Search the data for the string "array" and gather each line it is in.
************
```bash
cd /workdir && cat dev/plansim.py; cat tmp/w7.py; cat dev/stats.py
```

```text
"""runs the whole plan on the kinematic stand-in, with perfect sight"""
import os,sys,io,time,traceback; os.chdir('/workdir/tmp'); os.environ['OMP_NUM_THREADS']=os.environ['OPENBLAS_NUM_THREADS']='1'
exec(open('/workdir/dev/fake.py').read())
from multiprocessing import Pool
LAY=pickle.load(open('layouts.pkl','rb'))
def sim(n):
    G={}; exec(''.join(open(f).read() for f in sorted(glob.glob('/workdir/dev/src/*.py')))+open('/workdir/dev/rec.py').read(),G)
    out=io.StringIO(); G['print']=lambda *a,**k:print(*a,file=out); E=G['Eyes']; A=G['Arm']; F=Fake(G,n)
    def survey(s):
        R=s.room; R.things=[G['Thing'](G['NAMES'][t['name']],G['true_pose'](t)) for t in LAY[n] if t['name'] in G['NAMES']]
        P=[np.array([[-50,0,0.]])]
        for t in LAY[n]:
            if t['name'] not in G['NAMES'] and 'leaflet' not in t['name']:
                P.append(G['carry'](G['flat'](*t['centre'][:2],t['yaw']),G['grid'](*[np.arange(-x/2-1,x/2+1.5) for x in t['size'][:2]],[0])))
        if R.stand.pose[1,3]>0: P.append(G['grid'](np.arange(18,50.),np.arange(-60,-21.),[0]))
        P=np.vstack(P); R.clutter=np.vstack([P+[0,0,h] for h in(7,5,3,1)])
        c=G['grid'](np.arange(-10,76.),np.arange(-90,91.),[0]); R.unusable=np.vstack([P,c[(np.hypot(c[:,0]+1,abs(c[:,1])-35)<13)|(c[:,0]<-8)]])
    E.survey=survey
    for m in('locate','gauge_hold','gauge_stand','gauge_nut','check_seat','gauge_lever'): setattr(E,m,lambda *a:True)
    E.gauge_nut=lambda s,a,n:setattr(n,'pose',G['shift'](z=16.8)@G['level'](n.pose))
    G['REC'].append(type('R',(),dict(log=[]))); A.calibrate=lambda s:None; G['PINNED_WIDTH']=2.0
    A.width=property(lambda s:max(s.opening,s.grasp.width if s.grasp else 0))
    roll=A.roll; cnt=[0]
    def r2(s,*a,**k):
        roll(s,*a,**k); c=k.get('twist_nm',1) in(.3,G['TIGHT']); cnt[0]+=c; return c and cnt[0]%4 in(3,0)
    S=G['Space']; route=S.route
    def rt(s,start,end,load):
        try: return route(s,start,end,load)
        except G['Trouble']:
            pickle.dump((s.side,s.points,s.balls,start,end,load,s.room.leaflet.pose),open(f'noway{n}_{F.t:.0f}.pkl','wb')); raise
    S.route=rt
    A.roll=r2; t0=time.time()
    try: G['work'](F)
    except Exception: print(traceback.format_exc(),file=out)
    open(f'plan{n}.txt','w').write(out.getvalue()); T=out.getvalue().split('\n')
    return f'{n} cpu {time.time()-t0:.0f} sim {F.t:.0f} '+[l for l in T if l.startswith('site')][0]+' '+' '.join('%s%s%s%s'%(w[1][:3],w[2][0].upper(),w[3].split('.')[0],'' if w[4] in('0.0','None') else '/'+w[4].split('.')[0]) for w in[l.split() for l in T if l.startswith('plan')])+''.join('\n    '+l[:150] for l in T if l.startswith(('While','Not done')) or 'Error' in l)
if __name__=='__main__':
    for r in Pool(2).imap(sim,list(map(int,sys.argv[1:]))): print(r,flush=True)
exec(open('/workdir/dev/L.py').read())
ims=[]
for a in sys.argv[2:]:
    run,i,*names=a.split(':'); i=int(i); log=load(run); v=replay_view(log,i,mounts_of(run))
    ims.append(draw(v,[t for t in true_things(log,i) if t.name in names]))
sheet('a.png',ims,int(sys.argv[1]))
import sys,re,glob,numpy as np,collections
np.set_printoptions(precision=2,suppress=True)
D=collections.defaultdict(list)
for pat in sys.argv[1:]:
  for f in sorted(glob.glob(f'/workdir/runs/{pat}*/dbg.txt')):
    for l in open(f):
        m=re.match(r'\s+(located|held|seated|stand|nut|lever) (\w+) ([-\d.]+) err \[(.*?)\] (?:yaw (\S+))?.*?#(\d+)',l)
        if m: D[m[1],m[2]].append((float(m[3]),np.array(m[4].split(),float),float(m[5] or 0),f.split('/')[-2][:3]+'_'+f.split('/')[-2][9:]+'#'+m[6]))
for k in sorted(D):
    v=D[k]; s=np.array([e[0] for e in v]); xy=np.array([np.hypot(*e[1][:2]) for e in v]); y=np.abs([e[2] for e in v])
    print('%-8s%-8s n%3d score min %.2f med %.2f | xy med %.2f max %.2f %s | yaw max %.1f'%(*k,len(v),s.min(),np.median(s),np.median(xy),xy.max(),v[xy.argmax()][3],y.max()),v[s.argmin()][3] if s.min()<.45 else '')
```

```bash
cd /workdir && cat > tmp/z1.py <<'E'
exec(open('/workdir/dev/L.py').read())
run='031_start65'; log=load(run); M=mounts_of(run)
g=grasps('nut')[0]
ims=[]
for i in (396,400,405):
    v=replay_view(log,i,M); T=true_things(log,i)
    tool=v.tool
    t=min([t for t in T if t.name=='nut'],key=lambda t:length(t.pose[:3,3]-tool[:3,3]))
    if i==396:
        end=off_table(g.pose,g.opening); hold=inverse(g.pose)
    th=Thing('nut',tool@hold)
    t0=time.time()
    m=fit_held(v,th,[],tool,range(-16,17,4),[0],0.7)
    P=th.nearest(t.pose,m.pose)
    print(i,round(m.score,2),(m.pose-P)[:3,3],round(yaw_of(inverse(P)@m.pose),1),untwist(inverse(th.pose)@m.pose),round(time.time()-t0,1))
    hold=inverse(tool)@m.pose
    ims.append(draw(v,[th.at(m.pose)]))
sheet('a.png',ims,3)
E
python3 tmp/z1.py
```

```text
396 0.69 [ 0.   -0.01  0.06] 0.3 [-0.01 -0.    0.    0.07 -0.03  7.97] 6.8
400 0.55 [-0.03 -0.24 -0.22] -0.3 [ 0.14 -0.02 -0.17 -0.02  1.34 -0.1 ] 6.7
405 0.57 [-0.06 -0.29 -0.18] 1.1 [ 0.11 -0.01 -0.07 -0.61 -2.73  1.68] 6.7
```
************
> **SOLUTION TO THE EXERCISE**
        P=[np.array([[-50,0,0.]])]
        if m: D[m[1],m[2]].append((float(m[3]),np.array(m[4].split(),float),float(m[5] or 0),f.split('/')[-2][:3]+'_'+f.split('/')[-2][9:]+'#'+m[6]))
    v=D[k]; s=np.array([e[0] for e in v]); xy=np.array([np.hypot(*e[1][:2]) for e in v]); y=np.abs([e[2] for e in v])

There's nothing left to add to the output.